An Exploration of CHRIS PROBA Hyperspectral Imagery for Obtaining Burnt Area Cartography
Petropoulos, George1; Kontoes, Charalambos2
1ABERYSTWYTH UNIVERSITY, UNITED KINGDOM; 2NATIONAL OBSERVATORY OF ATHENS, GREECE

Accurate burnt area delineation in a rapid and cost-effective way can provide significant assistance in the development of protection and restoration policies as well as in the future monitoring of fire activity in an affected region. Nowadays, Earth Observation (EO) data, often combined with Geographical Information Systems (GIS) are widely used in different types of natural hazards including wildfires. The recent technological advances in remote sensors technology have resulted in the development of hyperspectral remote sensing systems, which, in contrast to multispectral data, are able to collect spectral information in a large number of discrete, narrow spectral bands. As a result, those systems are able to provide very rich spectrally information content that enhances dramatically our ability to accurately identify different targets on the Earth's surface.

The Compact High Resolution Imaging Spectrometer (CHRIS) is a hyperspectral instrument onboard PROBA platform operated from the European Space Agency (ESA). The sensor is able to collect spectral data in up to five different viewing angles and at 19 spectral bands (fully programmable) in the VNIR range (400 - 1050 nm) and at a spatial resolution of 17m. It can also be configured to provide 63 spectral bands at a spatial resolution of about 34 m.

The present study aims at exploring the use of CHRIS instrument in burnt area delineation when combined with different image processing approaches. As a case study it selected a major destructive fire occurred during the summer of 2007 in the Prefecture of Evoia in Greece located north-east of Athens, for which CHRIS PROBA imagery was acquired shortly after the fire suppression. Evaluation of the burnt area mapping estimates from CHRIS was based on the computation of the error matrix statistics. Also, the McNemar test was used to evaluate the statistical significance of the differences between the approaches tested. Burnt area estimates from CHRIS were also further validated against validated estimates from the Risk-EOS Burnt Scar Mapping service, developed in the framework of the GMES-SE programme (Global Monitoring for Environmental Security/Service Element) of ESA.

In overall, results from our study exemplified the appropriateness of the spatial and spectral resolution of CHRIS sensor and of its multi-look capability in obtaining rapid and cost-effective post-fire analysis, producing enhancing the thematic accuracy of mapping and advancing the thematic content of the fire recovery products compared to the ones generated in the framework of RiskEOS operational service.
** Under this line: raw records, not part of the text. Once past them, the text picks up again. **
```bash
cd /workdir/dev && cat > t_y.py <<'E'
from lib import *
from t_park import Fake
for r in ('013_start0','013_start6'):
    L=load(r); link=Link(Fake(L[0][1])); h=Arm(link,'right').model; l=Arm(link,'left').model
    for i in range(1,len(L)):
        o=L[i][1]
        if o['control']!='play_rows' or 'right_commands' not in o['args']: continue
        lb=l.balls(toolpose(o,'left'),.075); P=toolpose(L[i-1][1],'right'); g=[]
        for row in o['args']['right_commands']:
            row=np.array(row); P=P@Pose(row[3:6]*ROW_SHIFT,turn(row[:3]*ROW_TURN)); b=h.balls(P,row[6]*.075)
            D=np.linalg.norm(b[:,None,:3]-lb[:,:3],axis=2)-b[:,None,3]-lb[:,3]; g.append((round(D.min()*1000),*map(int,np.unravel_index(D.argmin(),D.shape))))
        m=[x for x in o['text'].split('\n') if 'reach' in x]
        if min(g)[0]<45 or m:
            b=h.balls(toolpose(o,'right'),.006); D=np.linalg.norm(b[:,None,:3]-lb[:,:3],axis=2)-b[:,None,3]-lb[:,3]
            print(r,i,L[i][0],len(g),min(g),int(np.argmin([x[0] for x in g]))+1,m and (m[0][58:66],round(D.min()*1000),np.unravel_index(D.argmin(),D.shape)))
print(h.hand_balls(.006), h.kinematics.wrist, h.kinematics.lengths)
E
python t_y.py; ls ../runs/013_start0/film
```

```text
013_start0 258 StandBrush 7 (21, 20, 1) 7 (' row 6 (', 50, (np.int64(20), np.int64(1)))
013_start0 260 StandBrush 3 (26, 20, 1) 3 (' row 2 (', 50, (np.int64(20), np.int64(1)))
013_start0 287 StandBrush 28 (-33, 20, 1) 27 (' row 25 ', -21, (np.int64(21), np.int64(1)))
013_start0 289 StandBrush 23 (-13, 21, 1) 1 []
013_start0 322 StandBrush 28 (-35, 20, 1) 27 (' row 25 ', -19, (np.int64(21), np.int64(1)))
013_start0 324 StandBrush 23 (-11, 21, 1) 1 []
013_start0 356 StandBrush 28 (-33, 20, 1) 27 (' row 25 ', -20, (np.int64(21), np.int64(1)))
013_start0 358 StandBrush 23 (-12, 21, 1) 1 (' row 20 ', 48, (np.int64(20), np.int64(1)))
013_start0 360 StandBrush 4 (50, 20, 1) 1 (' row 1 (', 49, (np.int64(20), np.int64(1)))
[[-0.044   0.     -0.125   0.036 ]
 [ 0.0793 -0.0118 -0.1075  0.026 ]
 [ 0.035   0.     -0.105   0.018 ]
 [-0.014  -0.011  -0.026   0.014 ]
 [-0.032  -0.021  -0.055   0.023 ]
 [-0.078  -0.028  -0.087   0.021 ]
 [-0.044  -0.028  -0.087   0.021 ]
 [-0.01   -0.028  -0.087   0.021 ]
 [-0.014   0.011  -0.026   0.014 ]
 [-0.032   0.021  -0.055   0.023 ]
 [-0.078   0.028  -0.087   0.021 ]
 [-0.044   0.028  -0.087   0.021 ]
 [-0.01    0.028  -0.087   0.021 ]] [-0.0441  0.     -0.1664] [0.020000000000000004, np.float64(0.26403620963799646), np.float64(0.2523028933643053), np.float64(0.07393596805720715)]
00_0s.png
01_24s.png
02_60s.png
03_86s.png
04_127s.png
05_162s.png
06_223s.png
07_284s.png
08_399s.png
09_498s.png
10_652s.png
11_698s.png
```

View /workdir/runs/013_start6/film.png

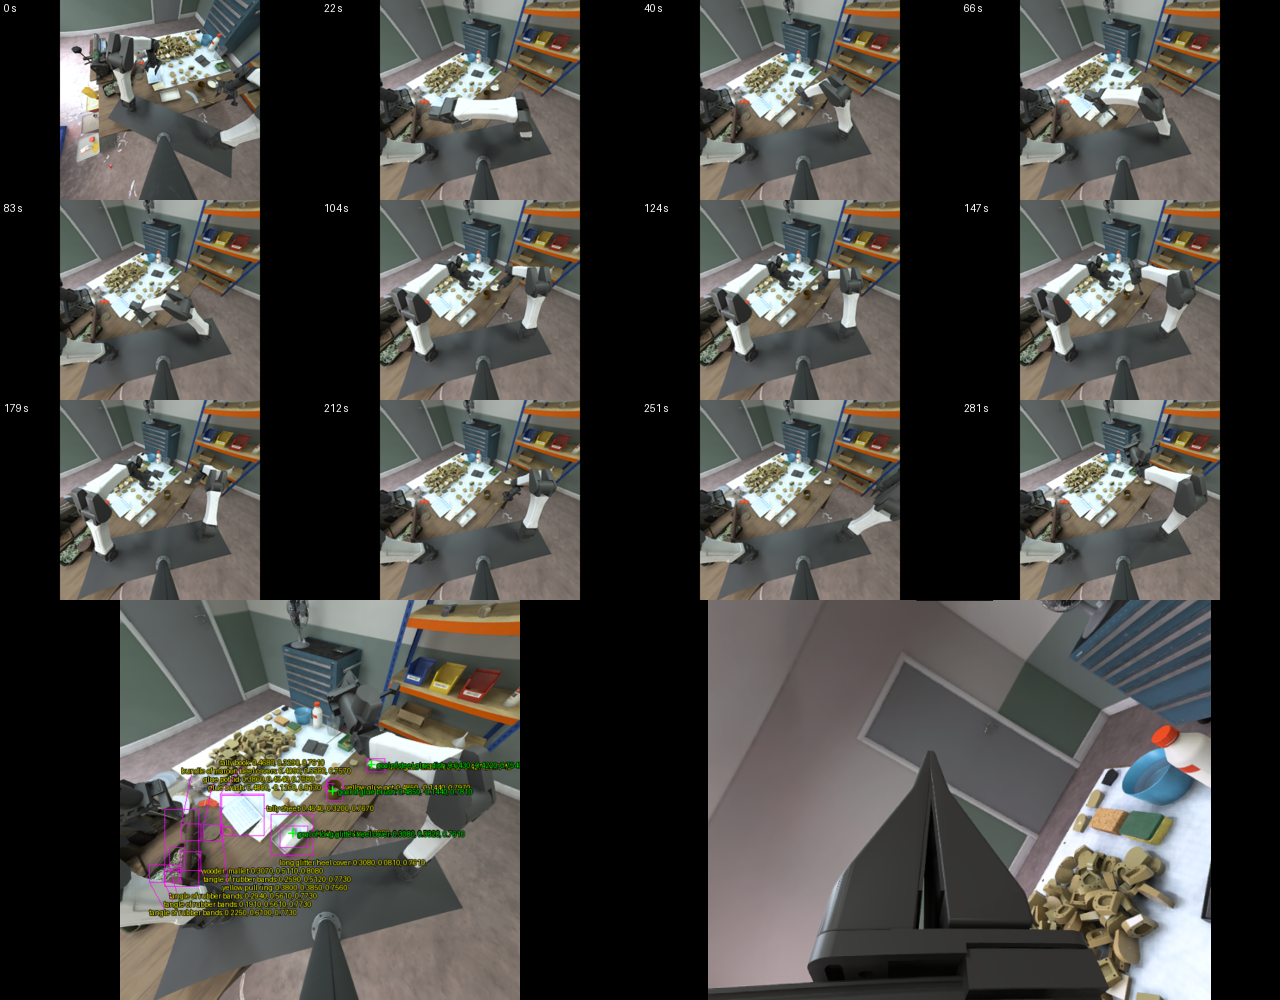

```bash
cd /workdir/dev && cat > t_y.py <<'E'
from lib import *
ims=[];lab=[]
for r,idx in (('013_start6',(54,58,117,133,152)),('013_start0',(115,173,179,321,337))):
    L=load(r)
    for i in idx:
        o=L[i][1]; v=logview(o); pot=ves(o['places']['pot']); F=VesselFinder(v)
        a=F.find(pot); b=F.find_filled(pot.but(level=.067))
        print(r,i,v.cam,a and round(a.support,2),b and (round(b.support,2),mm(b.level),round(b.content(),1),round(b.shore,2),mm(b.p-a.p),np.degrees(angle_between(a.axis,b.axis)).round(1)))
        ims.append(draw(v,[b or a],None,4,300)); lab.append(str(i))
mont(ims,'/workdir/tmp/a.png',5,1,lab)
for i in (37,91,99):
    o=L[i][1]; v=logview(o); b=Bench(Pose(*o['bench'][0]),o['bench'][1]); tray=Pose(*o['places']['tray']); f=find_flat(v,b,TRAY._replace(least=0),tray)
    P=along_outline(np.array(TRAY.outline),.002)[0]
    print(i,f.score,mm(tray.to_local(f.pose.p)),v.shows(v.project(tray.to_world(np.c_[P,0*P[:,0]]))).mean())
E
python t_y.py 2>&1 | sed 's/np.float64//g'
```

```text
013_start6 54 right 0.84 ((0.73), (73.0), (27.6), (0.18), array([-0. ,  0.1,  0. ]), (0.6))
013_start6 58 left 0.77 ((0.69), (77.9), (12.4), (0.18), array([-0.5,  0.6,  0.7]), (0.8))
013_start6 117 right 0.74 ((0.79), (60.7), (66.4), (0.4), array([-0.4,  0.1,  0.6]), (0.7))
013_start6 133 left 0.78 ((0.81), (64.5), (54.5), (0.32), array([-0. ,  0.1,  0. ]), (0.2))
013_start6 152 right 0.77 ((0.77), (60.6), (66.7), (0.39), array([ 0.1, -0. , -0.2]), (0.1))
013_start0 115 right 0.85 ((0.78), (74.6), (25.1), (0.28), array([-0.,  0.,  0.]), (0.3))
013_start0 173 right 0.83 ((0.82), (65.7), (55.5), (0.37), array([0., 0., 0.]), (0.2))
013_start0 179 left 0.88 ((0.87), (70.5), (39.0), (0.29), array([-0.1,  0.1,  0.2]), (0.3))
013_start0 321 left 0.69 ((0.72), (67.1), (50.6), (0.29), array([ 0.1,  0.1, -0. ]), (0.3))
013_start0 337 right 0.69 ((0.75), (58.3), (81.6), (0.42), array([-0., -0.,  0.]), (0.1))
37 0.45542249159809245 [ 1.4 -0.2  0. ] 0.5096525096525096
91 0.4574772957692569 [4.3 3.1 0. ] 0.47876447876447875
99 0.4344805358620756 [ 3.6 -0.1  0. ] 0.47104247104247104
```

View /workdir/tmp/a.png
It appears that if hyperspectral technology is incorporated into the operational development of services for the estimation of burnt areas, the resulting combination should prove highly useful and additional information as far as the analysis of changes to land cover types due to natural hazards are concerned, therefore adding to the common Burn Scar Mapping product a new information layer with damage assessments directly derived from the use of hyperspectral EO data.

KEYWORDS: CHRIS, PROBA, burnt area mapping, hyperspectral, Risk-EOS, Greece.